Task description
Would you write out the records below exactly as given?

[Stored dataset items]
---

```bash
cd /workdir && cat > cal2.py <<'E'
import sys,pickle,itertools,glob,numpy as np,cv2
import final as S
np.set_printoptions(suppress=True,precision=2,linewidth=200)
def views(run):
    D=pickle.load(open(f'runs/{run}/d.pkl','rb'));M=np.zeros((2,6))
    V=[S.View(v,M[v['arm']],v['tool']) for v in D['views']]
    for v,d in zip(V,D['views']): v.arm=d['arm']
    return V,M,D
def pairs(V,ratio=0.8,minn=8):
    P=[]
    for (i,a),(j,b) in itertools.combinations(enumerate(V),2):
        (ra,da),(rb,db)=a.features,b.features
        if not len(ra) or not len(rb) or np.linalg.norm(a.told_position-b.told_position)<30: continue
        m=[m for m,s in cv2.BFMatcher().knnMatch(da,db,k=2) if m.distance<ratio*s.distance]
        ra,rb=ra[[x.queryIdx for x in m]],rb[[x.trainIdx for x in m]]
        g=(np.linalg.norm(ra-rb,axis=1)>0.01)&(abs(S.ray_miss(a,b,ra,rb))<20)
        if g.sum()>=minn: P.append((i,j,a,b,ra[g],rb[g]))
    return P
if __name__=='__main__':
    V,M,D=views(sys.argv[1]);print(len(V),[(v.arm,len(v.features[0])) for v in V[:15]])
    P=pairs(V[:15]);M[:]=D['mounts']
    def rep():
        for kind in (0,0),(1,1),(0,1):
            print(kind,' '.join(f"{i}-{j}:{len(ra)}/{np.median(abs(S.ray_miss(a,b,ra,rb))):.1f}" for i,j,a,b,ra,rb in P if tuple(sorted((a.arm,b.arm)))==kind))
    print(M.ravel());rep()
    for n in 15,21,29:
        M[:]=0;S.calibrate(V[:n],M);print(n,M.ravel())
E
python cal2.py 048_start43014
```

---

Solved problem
```bash
cd /workdir && cat > cal2.py <<'E'
import sys,pickle,itertools,glob,numpy as np,cv2
import final as S
np.set_printoptions(suppress=True,precision=2,linewidth=200)
def views(run):
    D=pickle.load(open(f'runs/{run}/d.pkl','rb'));M=np.zeros((2,6))
    V=[S.View(v,M[v['arm']],v['tool']) for v in D['views']]
    for v,d in zip(V,D['views']): v.arm=d['arm']
    return V,M,D
def pairs(V,ratio=0.8,minn=8):
    P=[]
    for (i,a),(j,b) in itertools.combinations(enumerate(V),2):
        (ra,da),(rb,db)=a.features,b.features
        if not len(ra) or not len(rb) or np.linalg.norm(a.told_position-b.told_position)<30: continue
        m=[m for m,s in cv2.BFMatcher().knnMatch(da,db,k=2) if m.distance<ratio*s.distance]
        ra,rb=ra[[x.queryIdx for x in m]],rb[[x.trainIdx for x in m]]
        g=(np.linalg.norm(ra-rb,axis=1)>0.01)&(abs(S.ray_miss(a,b,ra,rb))<20)
        if g.sum()>=minn: P.append((i,j,a,b,ra[g],rb[g]))
    return P
if __name__=='__main__':
    V,M,D=views(sys.argv[1]);print(len(V),[(v.arm,len(v.features[0])) for v in V[:15]])
    P=pairs(V[:15]);M[:]=D['mounts']
    def rep():
        for kind in (0,0),(1,1),(0,1):
            print(kind,' '.join(f"{i}-{j}:{len(ra)}/{np.median(abs(S.ray_miss(a,b,ra,rb))):.1f}" for i,j,a,b,ra,rb in P if tuple(sorted((a.arm,b.arm)))==kind))
    print(M.ravel());rep()
    for n in 15,21,29:
        M[:]=0;S.calibrate(V[:n],M);print(n,M.ravel())
E
python cal2.py 048_start43014
```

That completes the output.